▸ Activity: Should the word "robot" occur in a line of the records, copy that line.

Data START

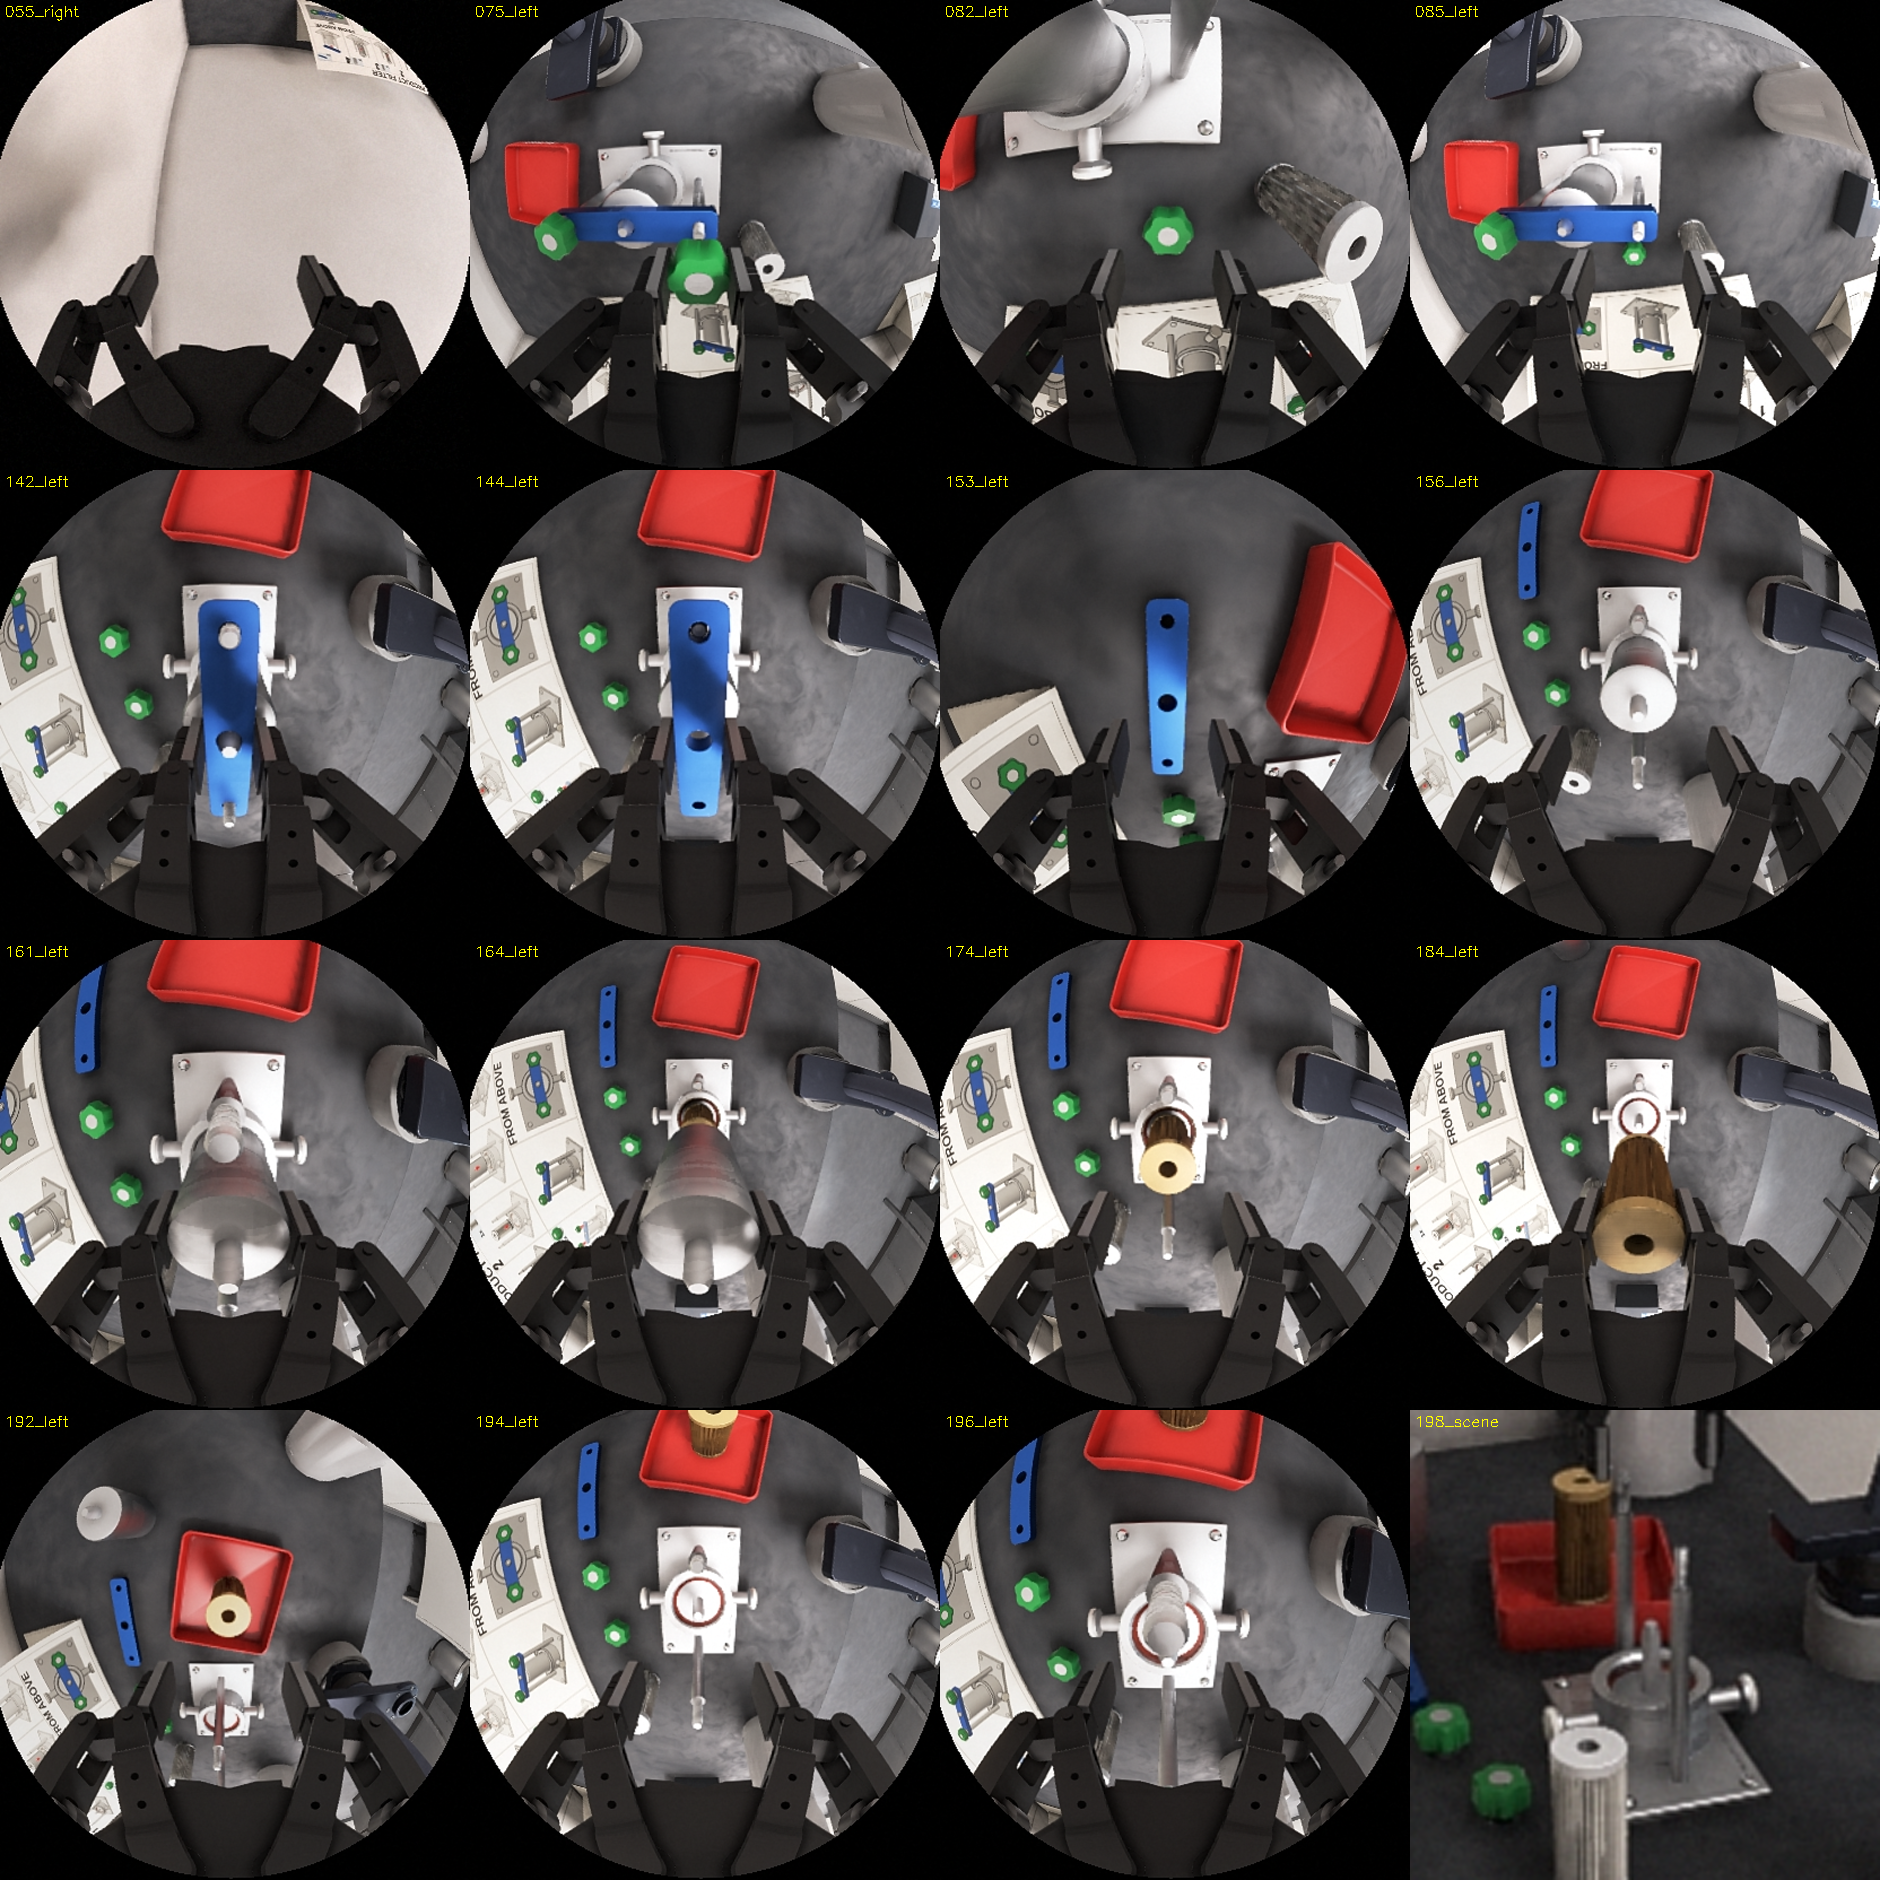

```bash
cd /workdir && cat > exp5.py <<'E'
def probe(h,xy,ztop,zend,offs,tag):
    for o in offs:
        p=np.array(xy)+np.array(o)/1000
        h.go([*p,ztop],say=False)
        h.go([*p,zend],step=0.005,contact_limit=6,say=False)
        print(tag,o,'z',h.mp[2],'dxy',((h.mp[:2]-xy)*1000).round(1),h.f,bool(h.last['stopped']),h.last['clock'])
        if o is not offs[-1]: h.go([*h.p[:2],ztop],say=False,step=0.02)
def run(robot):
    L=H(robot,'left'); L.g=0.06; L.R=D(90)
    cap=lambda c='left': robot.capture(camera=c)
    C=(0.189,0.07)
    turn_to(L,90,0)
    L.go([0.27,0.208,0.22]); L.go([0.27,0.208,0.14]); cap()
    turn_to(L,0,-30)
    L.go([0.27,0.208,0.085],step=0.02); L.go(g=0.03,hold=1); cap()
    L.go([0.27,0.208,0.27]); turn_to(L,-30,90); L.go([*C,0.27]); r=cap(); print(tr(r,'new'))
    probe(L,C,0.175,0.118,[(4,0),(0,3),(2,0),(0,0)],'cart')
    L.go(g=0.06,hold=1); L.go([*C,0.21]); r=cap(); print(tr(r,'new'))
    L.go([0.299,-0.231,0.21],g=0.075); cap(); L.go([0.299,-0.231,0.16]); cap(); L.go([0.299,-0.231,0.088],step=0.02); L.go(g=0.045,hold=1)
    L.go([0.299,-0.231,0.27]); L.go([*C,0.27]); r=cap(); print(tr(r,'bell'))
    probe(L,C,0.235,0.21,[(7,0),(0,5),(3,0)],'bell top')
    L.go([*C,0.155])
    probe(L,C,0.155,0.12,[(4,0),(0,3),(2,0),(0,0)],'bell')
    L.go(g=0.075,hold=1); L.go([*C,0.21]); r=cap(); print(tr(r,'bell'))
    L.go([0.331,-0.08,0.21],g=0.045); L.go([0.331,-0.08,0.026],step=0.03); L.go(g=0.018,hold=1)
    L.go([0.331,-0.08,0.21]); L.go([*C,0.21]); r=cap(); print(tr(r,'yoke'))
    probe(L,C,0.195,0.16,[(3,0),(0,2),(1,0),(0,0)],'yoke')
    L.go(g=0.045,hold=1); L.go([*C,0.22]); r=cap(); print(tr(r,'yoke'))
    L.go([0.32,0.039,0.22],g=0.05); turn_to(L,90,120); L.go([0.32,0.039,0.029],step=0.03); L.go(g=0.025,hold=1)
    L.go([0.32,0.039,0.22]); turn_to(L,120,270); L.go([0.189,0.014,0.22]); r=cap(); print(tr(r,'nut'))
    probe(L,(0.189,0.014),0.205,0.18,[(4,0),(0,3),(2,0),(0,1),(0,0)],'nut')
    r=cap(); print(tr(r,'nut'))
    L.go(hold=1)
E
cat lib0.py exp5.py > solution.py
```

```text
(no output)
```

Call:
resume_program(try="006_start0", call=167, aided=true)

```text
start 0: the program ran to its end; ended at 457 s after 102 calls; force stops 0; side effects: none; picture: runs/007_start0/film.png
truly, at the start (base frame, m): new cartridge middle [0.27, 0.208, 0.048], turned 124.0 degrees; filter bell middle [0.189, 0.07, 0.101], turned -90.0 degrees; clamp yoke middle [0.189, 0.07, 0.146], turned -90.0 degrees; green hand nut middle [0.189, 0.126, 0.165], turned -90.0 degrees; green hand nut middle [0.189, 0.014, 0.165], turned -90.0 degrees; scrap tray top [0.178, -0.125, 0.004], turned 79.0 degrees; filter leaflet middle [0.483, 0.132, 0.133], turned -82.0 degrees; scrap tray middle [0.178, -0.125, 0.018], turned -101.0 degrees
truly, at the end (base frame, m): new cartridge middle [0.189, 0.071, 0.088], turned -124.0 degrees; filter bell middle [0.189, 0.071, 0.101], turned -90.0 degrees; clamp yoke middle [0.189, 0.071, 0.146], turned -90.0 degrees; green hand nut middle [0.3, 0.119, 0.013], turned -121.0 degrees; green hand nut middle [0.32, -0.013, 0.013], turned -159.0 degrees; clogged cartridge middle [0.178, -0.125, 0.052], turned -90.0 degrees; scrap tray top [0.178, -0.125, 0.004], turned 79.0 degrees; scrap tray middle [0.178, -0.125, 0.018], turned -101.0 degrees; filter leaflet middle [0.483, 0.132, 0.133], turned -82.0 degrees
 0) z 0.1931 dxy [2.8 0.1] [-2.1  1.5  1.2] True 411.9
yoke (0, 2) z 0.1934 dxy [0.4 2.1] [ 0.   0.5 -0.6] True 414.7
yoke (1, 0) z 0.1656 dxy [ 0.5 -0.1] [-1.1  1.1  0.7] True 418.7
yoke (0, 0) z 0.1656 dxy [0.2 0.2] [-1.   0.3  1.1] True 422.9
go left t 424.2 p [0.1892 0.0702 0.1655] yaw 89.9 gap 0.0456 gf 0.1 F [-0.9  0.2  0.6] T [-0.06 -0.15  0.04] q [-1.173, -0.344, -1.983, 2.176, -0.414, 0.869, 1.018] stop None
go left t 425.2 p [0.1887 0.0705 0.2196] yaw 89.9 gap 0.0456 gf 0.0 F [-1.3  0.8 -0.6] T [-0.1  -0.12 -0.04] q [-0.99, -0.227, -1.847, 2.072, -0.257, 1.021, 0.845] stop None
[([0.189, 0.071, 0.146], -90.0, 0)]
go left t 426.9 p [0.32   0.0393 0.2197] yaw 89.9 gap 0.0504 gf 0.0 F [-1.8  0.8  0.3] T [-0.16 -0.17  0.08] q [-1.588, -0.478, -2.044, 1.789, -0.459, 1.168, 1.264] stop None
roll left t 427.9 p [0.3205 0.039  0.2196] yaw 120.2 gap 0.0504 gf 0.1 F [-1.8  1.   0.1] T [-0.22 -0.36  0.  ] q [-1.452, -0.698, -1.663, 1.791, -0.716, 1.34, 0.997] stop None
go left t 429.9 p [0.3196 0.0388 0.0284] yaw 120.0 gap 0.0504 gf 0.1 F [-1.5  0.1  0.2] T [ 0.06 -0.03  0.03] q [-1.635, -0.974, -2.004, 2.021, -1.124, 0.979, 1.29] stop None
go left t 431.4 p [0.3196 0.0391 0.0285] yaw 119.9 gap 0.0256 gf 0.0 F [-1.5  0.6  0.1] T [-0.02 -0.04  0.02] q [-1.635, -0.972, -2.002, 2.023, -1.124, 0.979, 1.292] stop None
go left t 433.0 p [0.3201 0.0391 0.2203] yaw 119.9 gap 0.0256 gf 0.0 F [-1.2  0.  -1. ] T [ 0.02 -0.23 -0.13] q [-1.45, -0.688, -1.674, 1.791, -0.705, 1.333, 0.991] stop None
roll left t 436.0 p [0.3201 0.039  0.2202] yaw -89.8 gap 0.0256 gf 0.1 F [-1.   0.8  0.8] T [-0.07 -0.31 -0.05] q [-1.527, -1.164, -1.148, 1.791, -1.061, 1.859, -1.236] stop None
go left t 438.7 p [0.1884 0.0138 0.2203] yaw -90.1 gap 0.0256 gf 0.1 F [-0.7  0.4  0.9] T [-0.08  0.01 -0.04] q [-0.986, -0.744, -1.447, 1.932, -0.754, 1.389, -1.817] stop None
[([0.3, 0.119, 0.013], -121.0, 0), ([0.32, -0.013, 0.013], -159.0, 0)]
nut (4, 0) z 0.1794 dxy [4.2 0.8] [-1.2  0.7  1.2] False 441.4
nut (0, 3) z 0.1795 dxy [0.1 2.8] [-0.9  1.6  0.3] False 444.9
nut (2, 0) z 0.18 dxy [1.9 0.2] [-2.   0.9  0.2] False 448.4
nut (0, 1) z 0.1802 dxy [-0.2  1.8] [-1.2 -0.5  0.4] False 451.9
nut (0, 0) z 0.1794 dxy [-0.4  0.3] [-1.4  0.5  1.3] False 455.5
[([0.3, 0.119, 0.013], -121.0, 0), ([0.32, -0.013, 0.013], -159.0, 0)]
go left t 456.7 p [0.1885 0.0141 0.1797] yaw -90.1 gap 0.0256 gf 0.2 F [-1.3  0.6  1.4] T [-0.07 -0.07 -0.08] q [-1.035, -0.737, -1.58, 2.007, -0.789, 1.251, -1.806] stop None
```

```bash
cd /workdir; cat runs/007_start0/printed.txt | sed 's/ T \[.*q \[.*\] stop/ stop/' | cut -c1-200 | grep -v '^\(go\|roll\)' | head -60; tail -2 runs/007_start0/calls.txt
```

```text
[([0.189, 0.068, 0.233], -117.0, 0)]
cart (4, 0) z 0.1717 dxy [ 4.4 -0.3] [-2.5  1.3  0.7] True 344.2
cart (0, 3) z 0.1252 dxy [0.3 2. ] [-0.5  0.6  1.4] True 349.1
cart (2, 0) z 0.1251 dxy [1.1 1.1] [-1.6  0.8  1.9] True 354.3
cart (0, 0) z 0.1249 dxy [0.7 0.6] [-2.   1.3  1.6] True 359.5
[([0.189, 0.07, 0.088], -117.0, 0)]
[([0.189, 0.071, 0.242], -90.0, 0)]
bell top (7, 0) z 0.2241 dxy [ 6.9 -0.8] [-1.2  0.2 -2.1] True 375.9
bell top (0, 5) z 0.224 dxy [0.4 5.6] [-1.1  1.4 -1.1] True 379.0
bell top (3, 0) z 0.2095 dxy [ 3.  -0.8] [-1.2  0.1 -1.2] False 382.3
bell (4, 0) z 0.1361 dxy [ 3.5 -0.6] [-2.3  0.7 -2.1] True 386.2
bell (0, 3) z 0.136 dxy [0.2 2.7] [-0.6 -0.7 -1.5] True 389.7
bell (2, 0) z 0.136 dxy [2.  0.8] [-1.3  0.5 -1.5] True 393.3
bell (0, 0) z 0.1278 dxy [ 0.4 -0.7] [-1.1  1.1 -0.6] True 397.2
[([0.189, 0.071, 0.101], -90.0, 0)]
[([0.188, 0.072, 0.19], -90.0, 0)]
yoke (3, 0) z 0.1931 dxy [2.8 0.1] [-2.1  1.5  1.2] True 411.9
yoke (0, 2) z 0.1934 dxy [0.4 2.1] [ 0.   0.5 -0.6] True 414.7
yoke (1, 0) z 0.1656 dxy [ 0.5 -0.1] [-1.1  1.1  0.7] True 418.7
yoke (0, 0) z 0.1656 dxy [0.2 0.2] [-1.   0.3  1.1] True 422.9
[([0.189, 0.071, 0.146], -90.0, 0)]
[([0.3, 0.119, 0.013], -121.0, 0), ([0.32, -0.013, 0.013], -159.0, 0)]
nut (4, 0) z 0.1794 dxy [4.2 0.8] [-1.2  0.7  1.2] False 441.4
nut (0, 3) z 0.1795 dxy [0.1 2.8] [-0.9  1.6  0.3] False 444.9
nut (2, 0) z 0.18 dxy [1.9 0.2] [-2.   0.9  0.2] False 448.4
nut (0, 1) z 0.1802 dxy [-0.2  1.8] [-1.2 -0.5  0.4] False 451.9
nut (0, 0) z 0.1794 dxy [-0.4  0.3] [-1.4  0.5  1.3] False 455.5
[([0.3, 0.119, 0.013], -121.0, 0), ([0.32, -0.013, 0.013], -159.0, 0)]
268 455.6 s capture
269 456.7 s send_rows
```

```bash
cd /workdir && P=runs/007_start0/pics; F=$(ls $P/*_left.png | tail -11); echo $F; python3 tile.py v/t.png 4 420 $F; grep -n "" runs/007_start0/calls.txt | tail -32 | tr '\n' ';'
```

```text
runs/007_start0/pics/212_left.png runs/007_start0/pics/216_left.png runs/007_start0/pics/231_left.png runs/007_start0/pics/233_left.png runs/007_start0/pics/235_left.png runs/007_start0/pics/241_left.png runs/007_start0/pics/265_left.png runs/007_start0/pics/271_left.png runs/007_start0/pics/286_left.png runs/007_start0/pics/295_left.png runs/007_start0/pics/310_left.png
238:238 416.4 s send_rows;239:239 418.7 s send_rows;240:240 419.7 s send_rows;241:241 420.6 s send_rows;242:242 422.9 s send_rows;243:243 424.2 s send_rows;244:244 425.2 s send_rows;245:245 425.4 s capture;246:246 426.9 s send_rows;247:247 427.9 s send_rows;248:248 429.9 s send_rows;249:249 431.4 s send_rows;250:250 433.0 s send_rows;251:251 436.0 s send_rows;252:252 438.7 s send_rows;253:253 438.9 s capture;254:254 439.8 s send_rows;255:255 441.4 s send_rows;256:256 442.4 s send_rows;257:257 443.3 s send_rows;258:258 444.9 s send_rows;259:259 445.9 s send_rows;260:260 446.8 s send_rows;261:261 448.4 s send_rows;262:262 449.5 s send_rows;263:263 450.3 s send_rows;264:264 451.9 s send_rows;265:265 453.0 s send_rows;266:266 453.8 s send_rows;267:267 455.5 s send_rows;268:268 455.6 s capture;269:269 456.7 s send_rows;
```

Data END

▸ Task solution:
def run(robot):
    L=H(robot,'left'); L.g=0.06; L.R=D(90)
    cap=lambda c='left': robot.capture(camera=c)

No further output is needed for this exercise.